854
TRIBUNAL CANTONAL
TU10.017918-130296
61
C H A M B R E D E S R E C O U R S C I V I L E
Présidence de M. C R E U X , président
Juges:MM. Giroud et Winzap
Greffière:MmeTchamkerten
Art. 299 CPC
Statuant à huis clos sur le recours interjeté par K., à
Lausanne, défenderesse, contre le prononcé rendu le 22 janvier 2013 par
le Président du Tribunal civil de l'arrondissement de Lausanne dans la
cause divisant la recourante d’avec D., à Lausanne, demandeur,
la Chambre des recours civile du Tribunal cantonal voit :
-
2 -
E n f a i t :
A.Par prononcé rendu le 22 janvier 2013, le Président du Tribunal
civil de l'arrondissement de Lausanne a rejeté la requête en désignation
d'un curateur pour les enfants formée le 14 décembre 2012 par K.,
née C. (I), et rendu le prononcé sans frais (II).

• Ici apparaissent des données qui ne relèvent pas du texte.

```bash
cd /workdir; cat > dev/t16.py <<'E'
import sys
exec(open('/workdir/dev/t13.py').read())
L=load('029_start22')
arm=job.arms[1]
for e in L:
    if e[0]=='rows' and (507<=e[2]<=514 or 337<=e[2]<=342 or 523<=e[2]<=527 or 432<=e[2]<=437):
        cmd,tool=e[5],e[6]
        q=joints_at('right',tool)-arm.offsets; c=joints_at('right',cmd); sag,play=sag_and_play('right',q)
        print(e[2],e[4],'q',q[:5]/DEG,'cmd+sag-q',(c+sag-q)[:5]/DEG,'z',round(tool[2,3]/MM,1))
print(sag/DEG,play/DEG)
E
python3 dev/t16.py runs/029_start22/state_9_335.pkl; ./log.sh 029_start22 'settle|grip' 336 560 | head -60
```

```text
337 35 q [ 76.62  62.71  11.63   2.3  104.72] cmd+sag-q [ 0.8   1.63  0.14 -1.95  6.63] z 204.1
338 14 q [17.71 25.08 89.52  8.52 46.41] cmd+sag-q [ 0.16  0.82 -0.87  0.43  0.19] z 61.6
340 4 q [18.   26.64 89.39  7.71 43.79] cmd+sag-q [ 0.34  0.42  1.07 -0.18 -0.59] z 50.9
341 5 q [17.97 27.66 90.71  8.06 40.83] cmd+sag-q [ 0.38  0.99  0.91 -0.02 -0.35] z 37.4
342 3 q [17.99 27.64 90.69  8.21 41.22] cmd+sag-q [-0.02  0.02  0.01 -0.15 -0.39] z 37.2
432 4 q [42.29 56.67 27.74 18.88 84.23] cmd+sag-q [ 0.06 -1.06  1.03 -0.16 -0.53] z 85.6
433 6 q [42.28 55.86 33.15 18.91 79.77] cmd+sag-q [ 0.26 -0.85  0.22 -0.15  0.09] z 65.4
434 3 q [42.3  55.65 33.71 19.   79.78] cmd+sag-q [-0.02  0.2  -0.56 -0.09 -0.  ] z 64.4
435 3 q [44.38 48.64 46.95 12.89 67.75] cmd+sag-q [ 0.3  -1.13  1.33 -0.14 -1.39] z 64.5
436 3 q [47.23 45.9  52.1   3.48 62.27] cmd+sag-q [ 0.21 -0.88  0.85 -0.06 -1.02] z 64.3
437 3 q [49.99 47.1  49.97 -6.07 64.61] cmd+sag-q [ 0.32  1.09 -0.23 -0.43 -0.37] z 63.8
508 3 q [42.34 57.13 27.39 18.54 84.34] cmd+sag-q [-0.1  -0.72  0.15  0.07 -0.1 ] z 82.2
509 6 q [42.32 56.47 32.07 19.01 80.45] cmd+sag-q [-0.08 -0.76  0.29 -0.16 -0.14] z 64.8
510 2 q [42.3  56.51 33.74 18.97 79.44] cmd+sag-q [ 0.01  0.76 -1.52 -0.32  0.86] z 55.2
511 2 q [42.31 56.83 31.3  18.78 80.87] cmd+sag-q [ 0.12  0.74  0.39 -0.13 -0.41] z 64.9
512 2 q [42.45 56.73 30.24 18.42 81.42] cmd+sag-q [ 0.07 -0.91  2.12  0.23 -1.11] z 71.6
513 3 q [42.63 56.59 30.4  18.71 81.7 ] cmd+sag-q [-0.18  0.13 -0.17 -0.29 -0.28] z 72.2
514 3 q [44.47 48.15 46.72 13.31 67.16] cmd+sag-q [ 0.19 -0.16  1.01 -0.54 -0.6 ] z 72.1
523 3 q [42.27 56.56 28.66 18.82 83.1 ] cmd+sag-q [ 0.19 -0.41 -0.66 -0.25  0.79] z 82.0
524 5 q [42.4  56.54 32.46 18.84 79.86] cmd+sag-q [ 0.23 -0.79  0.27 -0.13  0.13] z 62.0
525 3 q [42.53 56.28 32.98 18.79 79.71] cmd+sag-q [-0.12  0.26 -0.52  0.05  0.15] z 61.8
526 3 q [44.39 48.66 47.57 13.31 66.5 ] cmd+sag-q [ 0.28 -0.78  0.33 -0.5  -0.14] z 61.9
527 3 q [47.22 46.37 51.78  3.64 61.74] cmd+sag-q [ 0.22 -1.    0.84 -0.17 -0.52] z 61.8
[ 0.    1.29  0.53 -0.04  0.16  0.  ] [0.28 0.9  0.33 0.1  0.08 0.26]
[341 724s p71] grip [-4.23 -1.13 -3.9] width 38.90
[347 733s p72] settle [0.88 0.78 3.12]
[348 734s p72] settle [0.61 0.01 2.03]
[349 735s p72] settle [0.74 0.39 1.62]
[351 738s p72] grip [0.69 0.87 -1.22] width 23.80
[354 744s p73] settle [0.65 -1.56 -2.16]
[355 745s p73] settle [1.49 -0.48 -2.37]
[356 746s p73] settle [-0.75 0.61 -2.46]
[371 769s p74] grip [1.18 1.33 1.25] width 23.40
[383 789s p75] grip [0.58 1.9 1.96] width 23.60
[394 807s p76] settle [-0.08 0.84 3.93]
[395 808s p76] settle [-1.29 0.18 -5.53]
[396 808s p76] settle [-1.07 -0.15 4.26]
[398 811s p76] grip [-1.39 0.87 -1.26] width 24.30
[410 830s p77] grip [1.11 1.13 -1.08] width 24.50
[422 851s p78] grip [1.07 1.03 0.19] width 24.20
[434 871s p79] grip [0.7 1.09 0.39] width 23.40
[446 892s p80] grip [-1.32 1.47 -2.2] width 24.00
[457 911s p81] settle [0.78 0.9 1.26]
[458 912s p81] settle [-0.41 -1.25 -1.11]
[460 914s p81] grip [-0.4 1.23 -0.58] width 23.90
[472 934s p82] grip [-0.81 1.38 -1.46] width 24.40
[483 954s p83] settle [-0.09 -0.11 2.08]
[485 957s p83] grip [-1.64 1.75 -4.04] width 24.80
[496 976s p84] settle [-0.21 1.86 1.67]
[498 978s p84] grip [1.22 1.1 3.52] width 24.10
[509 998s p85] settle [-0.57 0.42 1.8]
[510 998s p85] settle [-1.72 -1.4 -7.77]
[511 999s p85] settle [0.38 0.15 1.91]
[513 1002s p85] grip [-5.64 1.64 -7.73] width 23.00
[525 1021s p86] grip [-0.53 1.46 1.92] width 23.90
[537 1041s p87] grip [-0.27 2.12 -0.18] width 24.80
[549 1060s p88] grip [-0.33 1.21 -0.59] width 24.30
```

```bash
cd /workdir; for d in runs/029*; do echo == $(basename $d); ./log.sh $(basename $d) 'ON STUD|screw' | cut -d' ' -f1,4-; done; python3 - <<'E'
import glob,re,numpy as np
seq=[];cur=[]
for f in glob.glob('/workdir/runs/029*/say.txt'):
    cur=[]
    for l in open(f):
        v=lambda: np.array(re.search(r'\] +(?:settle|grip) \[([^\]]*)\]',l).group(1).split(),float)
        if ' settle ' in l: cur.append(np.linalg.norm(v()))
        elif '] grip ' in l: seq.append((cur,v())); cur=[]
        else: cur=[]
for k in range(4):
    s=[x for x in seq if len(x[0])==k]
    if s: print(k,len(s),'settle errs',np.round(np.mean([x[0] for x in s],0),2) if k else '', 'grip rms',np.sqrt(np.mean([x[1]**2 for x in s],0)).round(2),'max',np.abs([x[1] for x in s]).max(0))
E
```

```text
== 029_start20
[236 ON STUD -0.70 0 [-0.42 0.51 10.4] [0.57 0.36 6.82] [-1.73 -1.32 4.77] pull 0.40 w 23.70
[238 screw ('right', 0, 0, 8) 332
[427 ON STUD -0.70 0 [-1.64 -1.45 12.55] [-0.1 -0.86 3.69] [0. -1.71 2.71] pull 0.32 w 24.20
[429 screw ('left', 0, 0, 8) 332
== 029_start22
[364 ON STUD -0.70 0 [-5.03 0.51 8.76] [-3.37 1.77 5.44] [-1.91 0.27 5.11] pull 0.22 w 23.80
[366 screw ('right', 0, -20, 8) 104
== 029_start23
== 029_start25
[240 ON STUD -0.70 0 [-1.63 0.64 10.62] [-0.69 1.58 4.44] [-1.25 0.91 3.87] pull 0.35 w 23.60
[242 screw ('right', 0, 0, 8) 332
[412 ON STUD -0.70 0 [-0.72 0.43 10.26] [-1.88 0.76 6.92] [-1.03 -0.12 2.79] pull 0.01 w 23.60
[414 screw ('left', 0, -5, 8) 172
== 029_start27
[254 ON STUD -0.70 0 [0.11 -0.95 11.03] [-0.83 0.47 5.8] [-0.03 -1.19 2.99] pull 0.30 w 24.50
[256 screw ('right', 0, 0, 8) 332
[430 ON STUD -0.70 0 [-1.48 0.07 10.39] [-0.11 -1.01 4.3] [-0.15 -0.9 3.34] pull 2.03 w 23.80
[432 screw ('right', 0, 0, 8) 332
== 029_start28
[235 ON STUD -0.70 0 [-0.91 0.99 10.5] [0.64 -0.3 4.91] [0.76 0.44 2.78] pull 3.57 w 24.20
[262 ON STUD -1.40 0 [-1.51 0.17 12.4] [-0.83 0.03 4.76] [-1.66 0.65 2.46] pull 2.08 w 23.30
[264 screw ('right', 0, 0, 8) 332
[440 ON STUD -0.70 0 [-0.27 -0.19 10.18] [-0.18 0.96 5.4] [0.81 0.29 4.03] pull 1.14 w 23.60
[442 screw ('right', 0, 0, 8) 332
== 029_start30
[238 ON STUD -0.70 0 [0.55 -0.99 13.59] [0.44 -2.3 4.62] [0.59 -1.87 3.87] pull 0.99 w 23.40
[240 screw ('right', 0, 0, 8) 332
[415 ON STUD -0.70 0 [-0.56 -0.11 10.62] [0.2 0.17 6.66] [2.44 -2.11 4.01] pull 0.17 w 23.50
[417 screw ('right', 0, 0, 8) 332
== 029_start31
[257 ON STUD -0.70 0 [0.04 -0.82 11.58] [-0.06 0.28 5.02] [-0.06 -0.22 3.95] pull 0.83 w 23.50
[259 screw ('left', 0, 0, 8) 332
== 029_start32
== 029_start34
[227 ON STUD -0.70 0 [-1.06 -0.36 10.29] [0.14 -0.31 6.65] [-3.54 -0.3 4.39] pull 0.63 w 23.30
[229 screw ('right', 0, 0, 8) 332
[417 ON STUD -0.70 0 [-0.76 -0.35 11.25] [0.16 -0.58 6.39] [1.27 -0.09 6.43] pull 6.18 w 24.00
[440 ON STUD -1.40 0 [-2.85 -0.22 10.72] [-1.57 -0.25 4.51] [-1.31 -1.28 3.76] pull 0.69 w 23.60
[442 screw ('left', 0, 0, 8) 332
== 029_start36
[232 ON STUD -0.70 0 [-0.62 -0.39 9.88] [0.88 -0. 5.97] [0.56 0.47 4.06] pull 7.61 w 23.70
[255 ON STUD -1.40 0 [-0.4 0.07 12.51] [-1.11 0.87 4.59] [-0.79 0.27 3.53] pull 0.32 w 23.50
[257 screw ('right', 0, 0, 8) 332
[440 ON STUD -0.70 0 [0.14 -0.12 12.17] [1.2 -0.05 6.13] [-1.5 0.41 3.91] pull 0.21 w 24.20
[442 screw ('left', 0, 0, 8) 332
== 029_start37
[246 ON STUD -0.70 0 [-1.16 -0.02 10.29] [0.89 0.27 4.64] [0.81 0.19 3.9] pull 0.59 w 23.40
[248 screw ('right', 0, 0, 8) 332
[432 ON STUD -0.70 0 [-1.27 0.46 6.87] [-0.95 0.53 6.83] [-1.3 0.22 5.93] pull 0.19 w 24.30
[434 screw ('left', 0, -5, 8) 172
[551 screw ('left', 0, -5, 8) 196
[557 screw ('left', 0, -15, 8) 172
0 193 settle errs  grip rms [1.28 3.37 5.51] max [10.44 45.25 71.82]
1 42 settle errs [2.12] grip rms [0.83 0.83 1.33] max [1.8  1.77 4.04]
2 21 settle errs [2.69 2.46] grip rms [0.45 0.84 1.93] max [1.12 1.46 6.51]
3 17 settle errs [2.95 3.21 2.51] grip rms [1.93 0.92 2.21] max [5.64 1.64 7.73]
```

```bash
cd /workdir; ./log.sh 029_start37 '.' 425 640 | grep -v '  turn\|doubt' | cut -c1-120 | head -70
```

En droit, le premier juge a considéré que les enfants, dont les
deux parents revendiquaient la garde, avaient eu l'occasion de s'exprimer
non seulement devant le juge, lors d'une audition séparée, mais
également devant les experts, lesquels devaient être considérés comme
des personnes neutres. Au vu de l'expertise pédopsychiatrique, qui devait
être qualifiée d'exhaustive, le premier juge a estimé qu'aucune
circonstance particulière ne justifiait la nomination du curateur, lequel ne
serait qu'un intervenant supplémentaire dans une cause où le bien-être
des enfants commandait qu'elles retrouvent une vie normale, sans
intervention juridique excessive.
B.Par acte du 4 février 2013, K.________ a recouru contre ce
prononcé en concluant avec suite de frais et dépens à sa réforme en ce
sens qu'un curateur-avocat est nommé en faveur des enfants E.,
née le [...] 2011, et Q., née le [...] 2013. A l'appui de son écriture,
la recourante a produit un onglet de pièces sous bordereau.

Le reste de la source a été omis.